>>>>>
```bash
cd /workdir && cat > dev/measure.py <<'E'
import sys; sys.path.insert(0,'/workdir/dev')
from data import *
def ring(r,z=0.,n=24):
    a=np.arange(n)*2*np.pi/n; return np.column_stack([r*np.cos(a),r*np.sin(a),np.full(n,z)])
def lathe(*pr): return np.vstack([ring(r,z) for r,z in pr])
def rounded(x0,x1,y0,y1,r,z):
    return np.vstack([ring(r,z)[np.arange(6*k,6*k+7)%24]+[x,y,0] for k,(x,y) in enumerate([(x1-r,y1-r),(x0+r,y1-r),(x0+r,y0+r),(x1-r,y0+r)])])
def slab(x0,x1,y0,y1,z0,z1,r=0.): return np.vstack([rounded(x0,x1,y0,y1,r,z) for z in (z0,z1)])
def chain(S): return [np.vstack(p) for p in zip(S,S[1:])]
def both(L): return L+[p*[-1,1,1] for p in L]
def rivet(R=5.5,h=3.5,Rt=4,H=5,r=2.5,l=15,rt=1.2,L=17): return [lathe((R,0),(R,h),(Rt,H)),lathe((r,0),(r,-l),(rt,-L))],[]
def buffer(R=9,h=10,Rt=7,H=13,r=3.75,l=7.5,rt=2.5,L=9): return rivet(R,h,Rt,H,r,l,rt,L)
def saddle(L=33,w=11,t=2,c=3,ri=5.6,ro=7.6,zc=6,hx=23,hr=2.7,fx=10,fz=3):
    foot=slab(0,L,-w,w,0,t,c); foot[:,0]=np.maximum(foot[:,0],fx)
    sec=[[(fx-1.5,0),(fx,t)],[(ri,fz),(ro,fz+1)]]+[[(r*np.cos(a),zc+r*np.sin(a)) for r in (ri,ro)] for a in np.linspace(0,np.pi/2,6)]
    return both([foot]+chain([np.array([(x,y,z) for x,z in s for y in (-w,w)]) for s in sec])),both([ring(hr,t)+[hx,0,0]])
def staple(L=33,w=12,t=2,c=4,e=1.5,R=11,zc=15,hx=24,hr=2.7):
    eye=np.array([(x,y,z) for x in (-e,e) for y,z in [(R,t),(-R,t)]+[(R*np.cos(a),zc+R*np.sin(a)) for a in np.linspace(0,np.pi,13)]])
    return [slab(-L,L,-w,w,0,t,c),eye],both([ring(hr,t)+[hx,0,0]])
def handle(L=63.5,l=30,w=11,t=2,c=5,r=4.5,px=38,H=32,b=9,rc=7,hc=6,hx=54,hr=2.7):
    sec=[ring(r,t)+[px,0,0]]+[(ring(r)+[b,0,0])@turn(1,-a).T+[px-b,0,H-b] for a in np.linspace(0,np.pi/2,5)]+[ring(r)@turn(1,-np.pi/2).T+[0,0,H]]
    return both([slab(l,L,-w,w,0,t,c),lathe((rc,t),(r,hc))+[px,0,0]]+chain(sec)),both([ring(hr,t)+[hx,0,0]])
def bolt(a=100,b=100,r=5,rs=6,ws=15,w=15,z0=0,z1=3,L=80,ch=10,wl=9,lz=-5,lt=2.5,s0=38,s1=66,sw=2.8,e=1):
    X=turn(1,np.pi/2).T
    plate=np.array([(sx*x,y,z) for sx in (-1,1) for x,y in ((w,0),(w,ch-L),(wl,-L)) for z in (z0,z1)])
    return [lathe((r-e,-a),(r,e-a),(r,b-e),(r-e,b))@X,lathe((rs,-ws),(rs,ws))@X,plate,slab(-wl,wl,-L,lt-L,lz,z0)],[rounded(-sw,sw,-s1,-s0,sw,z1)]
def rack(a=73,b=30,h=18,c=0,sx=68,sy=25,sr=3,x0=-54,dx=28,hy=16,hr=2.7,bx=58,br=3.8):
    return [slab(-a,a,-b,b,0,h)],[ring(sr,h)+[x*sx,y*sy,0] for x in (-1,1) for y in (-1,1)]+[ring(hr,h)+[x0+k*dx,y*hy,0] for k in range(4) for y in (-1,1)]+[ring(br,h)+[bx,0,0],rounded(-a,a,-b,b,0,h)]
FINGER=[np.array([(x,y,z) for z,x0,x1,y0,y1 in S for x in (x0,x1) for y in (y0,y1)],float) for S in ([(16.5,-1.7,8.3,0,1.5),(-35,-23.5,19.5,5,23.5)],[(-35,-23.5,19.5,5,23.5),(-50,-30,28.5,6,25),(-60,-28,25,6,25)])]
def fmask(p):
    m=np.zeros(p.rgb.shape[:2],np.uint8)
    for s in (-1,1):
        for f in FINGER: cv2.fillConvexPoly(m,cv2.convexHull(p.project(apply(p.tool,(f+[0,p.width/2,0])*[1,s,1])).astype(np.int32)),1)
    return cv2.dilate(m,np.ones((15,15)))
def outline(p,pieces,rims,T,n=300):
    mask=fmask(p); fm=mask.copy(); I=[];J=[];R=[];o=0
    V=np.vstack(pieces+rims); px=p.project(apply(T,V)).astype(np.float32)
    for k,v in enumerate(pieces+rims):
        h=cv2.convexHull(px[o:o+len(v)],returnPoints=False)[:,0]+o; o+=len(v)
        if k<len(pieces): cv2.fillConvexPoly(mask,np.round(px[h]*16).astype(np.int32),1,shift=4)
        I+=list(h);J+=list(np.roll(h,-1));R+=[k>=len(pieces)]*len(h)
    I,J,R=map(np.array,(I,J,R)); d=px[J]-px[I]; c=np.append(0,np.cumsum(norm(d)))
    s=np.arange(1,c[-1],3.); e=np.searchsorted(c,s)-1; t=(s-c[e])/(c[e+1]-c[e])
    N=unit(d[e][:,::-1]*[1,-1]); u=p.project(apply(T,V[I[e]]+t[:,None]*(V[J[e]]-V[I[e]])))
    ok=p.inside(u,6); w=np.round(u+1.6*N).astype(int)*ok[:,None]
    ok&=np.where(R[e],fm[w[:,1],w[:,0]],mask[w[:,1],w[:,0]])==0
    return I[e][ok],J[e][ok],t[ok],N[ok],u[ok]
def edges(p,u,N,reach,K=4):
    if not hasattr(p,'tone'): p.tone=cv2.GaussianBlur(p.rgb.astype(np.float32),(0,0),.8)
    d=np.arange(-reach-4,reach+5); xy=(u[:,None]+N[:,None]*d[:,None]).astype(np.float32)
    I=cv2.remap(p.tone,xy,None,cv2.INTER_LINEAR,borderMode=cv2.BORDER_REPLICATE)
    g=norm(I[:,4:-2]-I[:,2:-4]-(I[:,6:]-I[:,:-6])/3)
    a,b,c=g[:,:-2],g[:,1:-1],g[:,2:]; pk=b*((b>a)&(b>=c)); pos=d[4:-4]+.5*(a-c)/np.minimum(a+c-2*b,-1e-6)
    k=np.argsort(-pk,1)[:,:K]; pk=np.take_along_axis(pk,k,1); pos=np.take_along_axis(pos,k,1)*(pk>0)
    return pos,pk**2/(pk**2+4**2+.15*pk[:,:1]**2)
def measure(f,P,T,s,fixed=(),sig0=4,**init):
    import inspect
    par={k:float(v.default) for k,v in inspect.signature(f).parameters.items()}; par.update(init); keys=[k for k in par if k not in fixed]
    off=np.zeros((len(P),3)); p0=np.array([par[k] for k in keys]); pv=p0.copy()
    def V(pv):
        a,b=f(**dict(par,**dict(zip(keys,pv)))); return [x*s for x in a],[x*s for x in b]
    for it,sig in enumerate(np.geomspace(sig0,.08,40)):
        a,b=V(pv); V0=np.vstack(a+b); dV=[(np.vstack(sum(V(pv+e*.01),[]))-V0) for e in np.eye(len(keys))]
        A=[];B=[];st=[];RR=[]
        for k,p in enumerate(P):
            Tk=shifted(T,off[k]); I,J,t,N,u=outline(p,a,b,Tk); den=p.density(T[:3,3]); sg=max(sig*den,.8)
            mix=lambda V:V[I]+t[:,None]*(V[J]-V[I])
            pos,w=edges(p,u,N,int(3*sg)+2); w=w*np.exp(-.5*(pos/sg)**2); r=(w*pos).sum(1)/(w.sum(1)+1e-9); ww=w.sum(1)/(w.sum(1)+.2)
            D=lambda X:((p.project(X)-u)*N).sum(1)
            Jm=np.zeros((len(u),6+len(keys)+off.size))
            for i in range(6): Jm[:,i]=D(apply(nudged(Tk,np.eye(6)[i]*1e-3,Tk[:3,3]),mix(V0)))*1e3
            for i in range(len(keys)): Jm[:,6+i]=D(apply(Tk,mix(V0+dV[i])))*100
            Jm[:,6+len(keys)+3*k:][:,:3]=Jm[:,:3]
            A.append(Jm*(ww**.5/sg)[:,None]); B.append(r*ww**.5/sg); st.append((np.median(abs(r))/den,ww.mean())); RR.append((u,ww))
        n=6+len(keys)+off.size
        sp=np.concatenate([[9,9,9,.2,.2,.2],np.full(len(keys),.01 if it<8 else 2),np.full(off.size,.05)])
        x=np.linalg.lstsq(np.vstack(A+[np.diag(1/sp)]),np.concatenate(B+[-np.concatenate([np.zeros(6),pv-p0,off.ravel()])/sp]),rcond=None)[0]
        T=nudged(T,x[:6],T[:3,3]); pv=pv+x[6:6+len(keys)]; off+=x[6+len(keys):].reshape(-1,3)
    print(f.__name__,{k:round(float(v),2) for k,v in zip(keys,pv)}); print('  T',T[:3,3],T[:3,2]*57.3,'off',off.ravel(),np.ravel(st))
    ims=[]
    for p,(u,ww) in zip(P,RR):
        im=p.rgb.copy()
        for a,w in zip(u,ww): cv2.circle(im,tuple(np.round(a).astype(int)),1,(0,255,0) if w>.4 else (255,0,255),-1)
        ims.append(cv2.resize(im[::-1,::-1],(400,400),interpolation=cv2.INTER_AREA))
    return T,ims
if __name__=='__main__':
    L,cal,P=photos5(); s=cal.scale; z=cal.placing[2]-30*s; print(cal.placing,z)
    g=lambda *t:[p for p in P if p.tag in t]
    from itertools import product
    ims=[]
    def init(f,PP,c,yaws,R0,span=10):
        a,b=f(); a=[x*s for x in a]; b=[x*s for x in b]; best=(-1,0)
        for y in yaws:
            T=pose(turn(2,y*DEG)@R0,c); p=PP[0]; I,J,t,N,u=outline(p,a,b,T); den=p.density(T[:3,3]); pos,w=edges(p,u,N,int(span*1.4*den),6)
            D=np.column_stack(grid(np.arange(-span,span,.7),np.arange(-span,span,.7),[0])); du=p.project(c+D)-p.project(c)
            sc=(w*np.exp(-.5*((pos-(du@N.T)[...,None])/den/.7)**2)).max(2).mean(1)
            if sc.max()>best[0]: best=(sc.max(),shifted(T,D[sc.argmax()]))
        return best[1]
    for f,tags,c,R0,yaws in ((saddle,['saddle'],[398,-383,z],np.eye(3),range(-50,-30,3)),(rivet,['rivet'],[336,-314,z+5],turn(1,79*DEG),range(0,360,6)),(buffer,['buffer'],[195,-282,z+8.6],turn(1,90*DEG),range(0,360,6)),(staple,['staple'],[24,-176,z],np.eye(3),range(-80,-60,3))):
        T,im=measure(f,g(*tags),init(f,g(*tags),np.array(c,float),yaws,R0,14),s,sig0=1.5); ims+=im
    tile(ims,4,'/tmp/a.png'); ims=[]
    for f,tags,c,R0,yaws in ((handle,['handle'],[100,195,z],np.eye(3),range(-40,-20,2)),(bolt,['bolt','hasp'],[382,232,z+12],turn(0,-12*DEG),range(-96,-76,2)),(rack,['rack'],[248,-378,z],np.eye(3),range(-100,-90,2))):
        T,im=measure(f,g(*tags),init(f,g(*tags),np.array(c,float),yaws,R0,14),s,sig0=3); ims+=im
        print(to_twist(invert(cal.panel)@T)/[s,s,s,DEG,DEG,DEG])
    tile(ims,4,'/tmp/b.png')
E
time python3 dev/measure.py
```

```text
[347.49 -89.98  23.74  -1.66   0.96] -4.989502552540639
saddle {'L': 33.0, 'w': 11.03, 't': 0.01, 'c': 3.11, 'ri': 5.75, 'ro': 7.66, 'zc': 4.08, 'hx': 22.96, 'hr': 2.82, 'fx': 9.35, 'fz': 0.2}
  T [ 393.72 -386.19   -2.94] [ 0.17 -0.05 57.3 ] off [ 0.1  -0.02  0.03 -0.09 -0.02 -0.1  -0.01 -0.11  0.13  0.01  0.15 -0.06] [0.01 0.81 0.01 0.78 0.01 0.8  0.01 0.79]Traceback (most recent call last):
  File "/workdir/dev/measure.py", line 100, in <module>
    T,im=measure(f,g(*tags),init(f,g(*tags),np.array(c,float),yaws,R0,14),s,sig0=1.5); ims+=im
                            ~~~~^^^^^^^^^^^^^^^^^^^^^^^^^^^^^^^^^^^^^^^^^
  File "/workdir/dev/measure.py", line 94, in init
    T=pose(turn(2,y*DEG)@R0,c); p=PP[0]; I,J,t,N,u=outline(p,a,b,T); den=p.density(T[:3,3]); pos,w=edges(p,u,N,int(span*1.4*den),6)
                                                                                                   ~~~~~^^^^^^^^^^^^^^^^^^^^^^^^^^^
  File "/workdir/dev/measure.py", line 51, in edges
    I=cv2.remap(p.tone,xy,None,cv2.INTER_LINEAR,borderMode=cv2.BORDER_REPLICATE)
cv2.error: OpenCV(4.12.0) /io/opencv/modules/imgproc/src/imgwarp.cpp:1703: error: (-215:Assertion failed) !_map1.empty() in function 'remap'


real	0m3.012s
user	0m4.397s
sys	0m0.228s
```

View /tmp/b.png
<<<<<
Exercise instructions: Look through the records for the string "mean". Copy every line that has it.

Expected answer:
            A.append(Jm*(ww**.5/sg)[:,None]); B.append(r*ww**.5/sg); st.append((np.median(abs(r))/den,ww.mean())); RR.append((u,ww))
            sc=(w*np.exp(-.5*((pos-(du@N.T)[...,None])/den/.7)**2)).max(2).mean(1)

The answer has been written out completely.